Georgia has great touristic potential with beaches, mountains, ancient cities, castles and churches, but political instability, conflicts and economic crisis have not made the country attractive to visitors from the West. The war and the global economic crisis have hit all sectors of the Georgian economy, but the tourism sector, which had begun to recover in the last 2 to 3 years, has taken the hardest fall
In all sectors of tourism, be it cultural, coastal, ecological or for sports or mountaineering, Georgia has great potential. Journeying in the country is simplified by the fact that Georgia is small - just 70,000 square kilometers - and the various touristic zones are not more than a couple of hours traveling distance from each other. For example, the Black Sea coast is not more than half an hour from the high-mountain tourism areas.

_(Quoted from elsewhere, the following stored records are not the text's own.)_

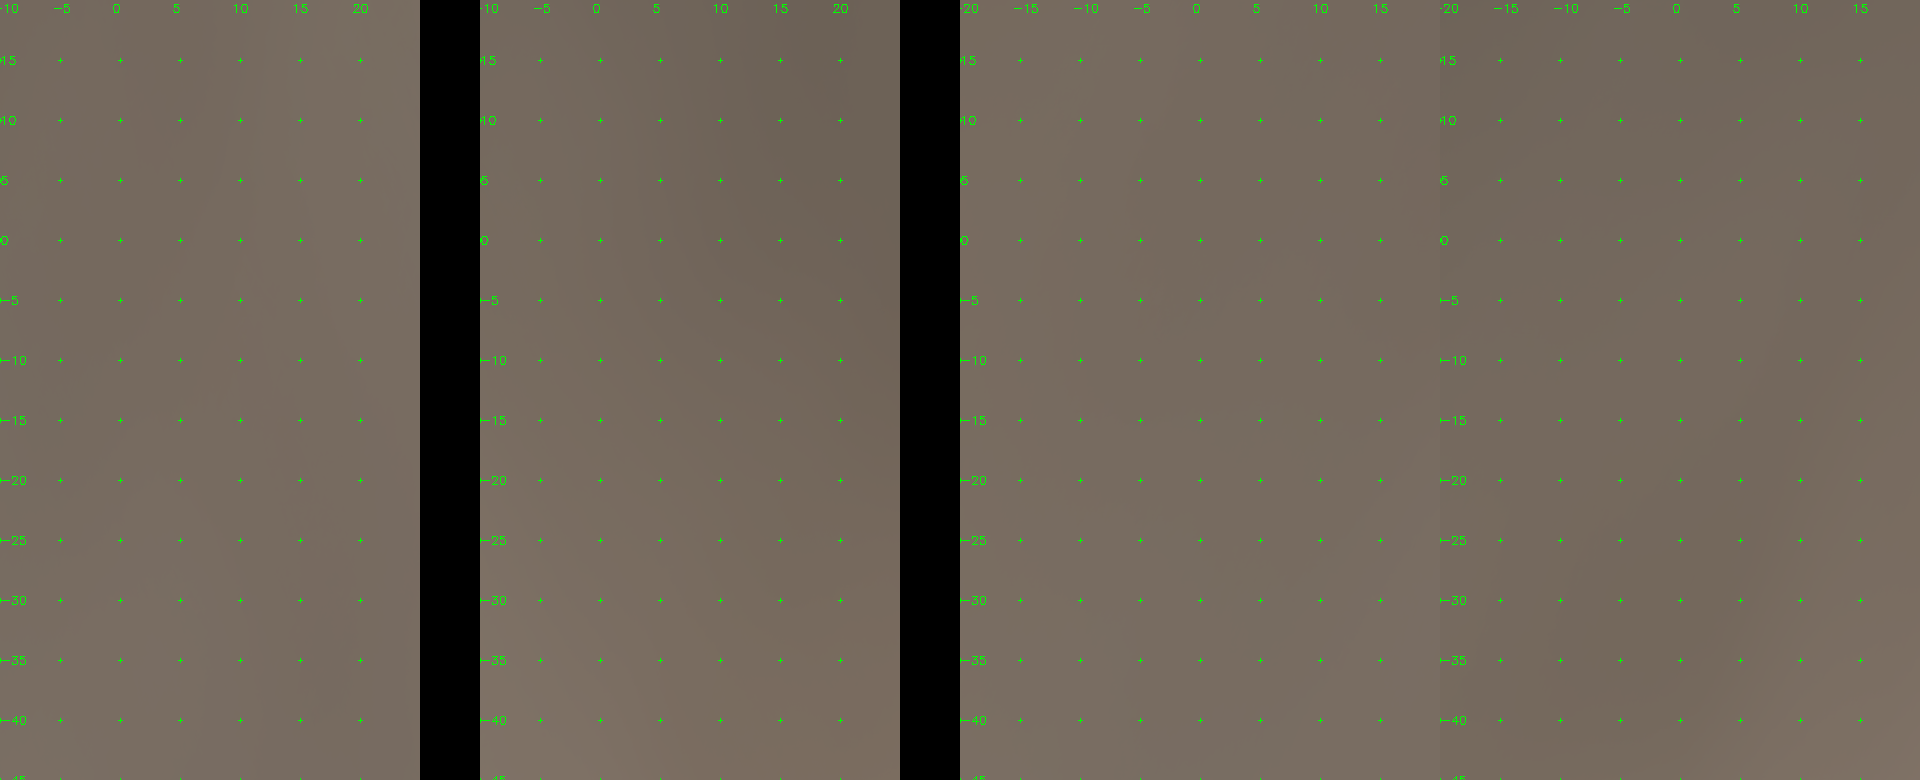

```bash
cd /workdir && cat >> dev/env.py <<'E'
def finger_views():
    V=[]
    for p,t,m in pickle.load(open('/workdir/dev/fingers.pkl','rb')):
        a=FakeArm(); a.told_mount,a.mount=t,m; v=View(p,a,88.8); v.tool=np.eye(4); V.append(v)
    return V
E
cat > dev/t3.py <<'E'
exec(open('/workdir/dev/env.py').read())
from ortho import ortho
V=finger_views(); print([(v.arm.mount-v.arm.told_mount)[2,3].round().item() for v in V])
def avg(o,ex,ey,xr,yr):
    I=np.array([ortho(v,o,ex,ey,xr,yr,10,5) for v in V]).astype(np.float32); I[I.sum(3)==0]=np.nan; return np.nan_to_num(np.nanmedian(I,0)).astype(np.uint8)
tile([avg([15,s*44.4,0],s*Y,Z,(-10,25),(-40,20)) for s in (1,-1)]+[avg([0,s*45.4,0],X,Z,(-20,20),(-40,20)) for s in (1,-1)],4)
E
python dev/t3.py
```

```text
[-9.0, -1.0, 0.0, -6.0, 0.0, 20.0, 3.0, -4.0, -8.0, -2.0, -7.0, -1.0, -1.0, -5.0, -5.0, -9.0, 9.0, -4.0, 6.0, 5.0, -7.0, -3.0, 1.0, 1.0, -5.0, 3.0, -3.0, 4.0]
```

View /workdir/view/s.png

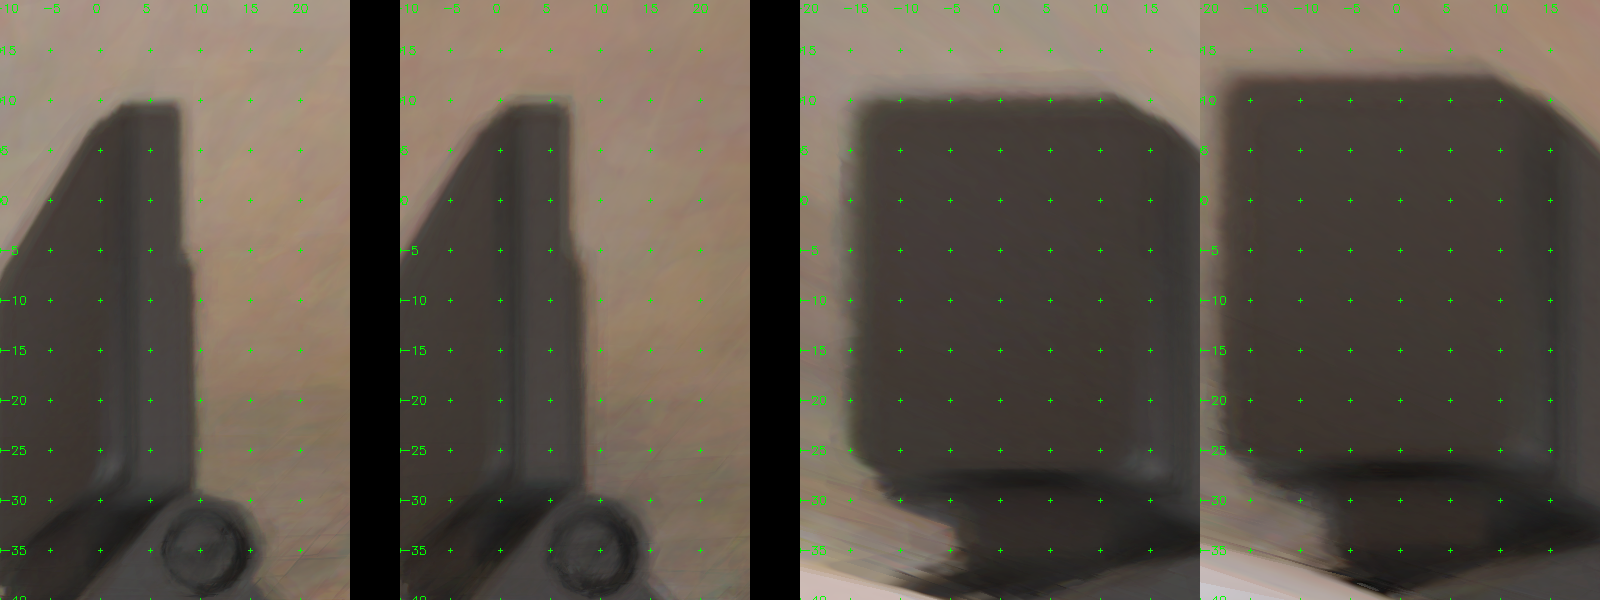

Probably, for Western tourists, Georgia is more interesting from the perspective of ecological and cultural tourism. The country contains many sparsely inhabited mountainous regions (Svaneti, Racha, Tusheti, etc.) where life has changed very little over the centuries, even if there have been great infrastructural advances in the last few years. Roads have been constructed and there is constant access to electricity. Private hotels have appeared and the authorities have succeeded in fighting criminality, which used to permeate these zones. Traveling in these wild areas is hardly risky for foreign citizens.
In regards to cultural tourism, Georgia has much to offer: the capital Tbilisi, Batumi (located near the seaside), Kutaisi (capital of western Georgia), the little city of Signakhi in eastern Georgia, Mtskheta, the ancient capital of Georgia. It is true, all of this is ruined by tremendous Soviet architecture and by ugly apartment buildings constructed in the time of Khrushchev. However, the historic centres of cities, known for their original architecture, are normally separate from the Soviet-style suburbs so tourists are well-placed not to notice the Soviet squalor.
Georgia has many ideal places for ski tourism, like Gudauri or Bakuriani, which feature small, respectable hotels. It also has places for those who like the high mountains, like Borjomi or Shovi.
The touristic seaside is about 60 kilometers long and isn't particularly interesting for western tourists. The infrastructure equals that of Sochi and the Crimea and the service is a far cry from western standards. Of course, it is respectable, but there is nothing that can't be found (better, even) in Egypt Turkey or Croatia, not to mention France, Italy or Spain. Georgia's seaside attracts mainly local residents or Armenian citizens.
In summary, Georgia has many attractions, but a series of circumstances impede the development of the tourism sector.
A question of image
In the 1990's everyone confused Georgia with the American state of the same name, and the situation probably hasn't improved very much. It is said that during the conflict of last August, many Americans were incredibly surprised that the Russians had tried to invade U.S. territory. "Russians in Atlanta? Impossible!" the Americans said. Only later did they discover that, by some inexplicable coincidence, there is a country with the same name as the American state.
It will take many years to make Georgia's name familiar, at least as much as that of Croatia or Serbia, mostly because for 200 years, the country was dropped from world maps: it was nothing other than a southern province of a great empire.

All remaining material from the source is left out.